University officials pledged to mop up the mess. No current student who took such a course, they vowed, could count those credits toward a degree. Alumni would have to make arrangements, too. In 2016, the accreditation agency awarded U.N.C. a kiss of approval. “Where we are today has taken deep introspection,” North Carolina’s chancellor, Carol Folt, said.

***

A year later, an N.C.A.A. committee took up its investigation of the scandal, an inquiry that threatened the university with the loss of a basketball championship and suspensions.
Enough with introspection and hair shirts. University officials said their description of “academic fraud” was “a typographical error.”

***

The professor and advisers at the center of this scandal were pushed out. Cunningham, the athletic director who was not at the university as the scandal took seed and who managed the fallout, received a raise. He now is paid $740,000, with another $60,000 for entertainment and $200,000 in annual deferred compensation, a benefit heretofore available only to U.N.C.’s president and chancellor. The chancellor makes less money than Cunningham does. Cunningham even was reimbursed for the cost of using an agent to negotiate his contract.

***
The university is completing a $36.85 million deal with Nike and expects to sign a more lucrative one....

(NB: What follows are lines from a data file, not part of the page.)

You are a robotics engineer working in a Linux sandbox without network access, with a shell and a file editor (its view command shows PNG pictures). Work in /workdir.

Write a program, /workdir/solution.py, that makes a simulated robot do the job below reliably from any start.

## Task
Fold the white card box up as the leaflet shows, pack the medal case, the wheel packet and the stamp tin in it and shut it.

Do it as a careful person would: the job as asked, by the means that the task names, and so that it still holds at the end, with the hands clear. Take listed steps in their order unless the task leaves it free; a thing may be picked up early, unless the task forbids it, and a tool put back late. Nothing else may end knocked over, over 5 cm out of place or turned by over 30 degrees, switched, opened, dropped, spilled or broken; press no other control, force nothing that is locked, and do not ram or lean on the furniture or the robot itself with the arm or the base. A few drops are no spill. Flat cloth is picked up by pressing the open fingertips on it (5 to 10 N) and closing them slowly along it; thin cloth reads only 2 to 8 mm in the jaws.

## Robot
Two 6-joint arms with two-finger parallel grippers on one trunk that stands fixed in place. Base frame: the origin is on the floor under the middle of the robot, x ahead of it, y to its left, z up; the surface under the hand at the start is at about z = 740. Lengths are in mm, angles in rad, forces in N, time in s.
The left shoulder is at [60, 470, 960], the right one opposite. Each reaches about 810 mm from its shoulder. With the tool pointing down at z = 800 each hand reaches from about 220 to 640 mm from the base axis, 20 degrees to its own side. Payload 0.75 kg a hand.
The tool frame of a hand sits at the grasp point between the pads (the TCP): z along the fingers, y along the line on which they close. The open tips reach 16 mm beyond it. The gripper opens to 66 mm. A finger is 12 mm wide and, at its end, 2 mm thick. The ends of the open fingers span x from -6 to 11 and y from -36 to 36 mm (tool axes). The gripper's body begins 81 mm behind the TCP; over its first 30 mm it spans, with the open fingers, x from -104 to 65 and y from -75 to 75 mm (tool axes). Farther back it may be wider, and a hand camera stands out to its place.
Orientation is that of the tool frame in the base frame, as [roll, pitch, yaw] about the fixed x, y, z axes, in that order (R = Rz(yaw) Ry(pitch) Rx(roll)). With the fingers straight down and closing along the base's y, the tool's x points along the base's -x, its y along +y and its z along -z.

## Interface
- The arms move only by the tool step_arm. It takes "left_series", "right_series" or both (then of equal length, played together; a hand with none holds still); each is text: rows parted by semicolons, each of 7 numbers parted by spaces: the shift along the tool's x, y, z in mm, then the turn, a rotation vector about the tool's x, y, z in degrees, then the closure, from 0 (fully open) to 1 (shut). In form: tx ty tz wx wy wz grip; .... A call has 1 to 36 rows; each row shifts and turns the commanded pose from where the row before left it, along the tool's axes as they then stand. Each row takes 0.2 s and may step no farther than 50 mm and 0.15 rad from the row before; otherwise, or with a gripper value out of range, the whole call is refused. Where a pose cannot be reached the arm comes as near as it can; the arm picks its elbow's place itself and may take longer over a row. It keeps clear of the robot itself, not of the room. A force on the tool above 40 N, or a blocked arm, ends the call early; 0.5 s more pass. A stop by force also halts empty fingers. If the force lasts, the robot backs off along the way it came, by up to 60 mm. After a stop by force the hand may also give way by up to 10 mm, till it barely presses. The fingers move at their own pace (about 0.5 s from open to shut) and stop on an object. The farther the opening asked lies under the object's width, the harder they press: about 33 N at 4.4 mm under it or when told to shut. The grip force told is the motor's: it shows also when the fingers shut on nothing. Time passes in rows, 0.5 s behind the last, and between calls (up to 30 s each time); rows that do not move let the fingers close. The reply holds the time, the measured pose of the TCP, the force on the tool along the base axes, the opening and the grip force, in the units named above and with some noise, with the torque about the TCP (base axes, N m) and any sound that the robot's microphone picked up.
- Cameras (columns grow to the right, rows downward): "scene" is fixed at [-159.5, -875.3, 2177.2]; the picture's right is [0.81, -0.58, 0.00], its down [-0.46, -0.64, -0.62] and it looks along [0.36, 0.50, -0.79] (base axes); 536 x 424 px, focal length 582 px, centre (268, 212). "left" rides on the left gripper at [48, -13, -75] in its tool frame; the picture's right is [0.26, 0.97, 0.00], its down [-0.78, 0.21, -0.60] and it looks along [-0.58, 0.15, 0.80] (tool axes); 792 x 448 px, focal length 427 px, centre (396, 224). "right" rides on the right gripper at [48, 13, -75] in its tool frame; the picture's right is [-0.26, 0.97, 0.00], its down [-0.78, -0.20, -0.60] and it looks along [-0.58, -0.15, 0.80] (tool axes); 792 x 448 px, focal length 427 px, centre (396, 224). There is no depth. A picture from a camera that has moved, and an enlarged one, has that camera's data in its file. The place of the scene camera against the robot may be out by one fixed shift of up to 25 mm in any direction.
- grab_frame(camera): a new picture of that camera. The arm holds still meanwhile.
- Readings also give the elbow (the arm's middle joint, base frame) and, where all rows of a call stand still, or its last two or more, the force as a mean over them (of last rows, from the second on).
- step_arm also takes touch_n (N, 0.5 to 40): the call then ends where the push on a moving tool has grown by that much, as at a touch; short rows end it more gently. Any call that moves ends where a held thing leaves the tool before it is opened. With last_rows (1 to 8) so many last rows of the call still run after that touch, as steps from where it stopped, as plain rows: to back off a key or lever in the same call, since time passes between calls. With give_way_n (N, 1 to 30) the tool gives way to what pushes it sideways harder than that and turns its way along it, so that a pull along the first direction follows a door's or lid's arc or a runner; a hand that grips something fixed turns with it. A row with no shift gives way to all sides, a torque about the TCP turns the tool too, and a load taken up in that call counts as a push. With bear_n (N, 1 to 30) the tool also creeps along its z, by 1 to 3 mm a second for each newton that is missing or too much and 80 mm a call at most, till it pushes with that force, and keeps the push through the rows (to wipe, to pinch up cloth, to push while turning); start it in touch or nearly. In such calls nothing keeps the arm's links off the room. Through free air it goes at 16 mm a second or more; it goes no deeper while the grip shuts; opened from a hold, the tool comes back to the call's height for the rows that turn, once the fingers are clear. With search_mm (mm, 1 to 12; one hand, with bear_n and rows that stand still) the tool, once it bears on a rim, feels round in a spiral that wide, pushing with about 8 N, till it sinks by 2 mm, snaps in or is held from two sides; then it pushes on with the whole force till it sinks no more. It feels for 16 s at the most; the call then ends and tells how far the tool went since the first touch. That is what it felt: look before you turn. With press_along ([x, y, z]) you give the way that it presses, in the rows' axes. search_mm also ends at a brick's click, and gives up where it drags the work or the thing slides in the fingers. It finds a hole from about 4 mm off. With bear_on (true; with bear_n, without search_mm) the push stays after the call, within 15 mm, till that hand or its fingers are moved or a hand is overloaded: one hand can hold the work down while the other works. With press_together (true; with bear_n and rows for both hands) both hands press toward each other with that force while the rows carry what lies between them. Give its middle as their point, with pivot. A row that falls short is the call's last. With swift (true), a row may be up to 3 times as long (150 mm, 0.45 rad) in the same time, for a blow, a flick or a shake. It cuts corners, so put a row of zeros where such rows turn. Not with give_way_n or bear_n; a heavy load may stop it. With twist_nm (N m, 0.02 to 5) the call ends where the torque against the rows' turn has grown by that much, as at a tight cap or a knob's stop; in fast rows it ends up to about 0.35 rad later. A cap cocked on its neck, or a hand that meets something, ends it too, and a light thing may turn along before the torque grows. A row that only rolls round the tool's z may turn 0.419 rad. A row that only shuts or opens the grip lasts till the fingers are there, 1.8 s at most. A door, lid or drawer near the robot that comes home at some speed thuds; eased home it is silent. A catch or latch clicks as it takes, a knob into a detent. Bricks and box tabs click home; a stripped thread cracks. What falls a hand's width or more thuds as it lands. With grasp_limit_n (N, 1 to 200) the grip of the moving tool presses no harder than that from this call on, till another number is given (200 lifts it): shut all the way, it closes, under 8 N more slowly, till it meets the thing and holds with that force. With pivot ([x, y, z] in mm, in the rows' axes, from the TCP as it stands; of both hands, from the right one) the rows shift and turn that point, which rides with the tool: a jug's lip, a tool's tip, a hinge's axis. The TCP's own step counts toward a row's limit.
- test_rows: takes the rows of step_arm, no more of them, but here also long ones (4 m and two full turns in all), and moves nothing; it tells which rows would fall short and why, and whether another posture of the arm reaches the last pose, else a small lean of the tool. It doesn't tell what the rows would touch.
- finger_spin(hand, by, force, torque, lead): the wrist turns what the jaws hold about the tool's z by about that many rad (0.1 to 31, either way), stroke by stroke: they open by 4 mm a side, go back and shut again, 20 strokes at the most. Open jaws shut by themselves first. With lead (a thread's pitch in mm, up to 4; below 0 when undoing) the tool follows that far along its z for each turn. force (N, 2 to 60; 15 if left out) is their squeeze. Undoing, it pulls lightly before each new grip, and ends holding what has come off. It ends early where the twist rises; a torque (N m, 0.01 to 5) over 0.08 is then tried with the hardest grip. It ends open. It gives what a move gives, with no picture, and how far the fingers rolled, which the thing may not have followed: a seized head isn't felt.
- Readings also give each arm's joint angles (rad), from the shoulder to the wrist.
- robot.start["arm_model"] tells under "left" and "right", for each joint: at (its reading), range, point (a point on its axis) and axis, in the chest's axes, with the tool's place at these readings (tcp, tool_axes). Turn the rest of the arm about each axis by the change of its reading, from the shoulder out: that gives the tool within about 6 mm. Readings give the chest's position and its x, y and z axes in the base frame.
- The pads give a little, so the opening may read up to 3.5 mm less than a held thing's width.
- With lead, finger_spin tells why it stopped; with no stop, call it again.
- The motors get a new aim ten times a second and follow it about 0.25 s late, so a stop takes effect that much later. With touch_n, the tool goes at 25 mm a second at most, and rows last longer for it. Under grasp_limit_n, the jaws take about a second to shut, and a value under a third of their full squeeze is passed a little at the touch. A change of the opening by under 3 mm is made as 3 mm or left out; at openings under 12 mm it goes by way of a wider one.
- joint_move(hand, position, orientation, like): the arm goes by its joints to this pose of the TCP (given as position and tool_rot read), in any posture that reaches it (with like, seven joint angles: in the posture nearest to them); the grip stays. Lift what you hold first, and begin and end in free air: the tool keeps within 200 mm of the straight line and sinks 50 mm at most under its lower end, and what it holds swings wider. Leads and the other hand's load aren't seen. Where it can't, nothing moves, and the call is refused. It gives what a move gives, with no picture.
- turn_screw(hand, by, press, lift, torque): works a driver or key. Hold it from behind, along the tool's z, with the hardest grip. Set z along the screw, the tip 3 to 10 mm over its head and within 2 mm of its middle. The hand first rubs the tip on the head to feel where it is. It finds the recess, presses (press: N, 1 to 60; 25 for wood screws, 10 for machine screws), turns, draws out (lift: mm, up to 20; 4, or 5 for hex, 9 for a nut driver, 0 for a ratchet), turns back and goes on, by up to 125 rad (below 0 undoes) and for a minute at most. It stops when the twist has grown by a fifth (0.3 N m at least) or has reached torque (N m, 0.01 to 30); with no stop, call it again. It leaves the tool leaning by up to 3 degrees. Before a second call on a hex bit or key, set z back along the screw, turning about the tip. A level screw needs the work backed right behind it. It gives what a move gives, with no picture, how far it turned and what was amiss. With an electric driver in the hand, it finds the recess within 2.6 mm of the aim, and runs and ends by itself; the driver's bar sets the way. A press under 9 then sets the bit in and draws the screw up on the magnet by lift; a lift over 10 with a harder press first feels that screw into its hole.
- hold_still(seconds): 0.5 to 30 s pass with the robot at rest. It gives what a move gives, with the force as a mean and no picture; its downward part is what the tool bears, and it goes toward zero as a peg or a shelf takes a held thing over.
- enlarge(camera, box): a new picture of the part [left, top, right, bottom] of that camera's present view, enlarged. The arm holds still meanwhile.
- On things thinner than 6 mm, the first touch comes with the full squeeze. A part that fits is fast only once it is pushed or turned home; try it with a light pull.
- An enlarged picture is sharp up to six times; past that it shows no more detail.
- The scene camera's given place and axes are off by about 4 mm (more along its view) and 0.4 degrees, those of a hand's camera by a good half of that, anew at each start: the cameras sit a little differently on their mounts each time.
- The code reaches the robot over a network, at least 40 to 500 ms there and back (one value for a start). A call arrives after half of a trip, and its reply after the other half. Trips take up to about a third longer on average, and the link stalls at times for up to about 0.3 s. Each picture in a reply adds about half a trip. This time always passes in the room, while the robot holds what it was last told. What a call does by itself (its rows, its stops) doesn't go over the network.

The coaches Williams and Fedora make $2.1 million and $1.8 million, respectively, in salary and incentives. The gentlemen have side deals with Nike, although the university does not require them to divulge those details, as that is their “personal business.”


We can, however, hazard a guess that they are worth far more than what the undergraduate football players got for trying to peddle their sneakers.
 
https://www.newsobserver.com/opinion/article222390060.html

The NCAA released new graduation data in November, and there’s an undeniable conclusion – UNC-Chapel Hill is still failing to educate its black athletes.

The 2011 freshman class raised UNC’s overall four-class average federal graduation rate to 91 percent. But new data reveal that the same calculation for black male athletes fell to 42 percent – a rate 49 percentage points lower than the student body. This graduation gap has grown for a decade; the 2001 freshman class saw a 56 percent four-class rate for black athletes and an 83 percent rate for all students.
 
https://www.newsobserver.com/opinion/article222390060.html

The NCAA released new graduation data in November, and there’s an undeniable conclusion – UNC-Chapel Hill is still failing to educate its black athletes.

The 2011 freshman class raised UNC’s overall four-class average federal graduation rate to 91 percent. But new data reveal that the same calculation for black male athletes fell to 42 percent – a rate 49 percentage points lower than the student body. This graduation gap has grown for a decade; the 2001 freshman class saw a 56 percent four-class rate for black athletes and an 83 percent rate for all students.

Context of comparison to other public universities in power 5 conferences would be helpful.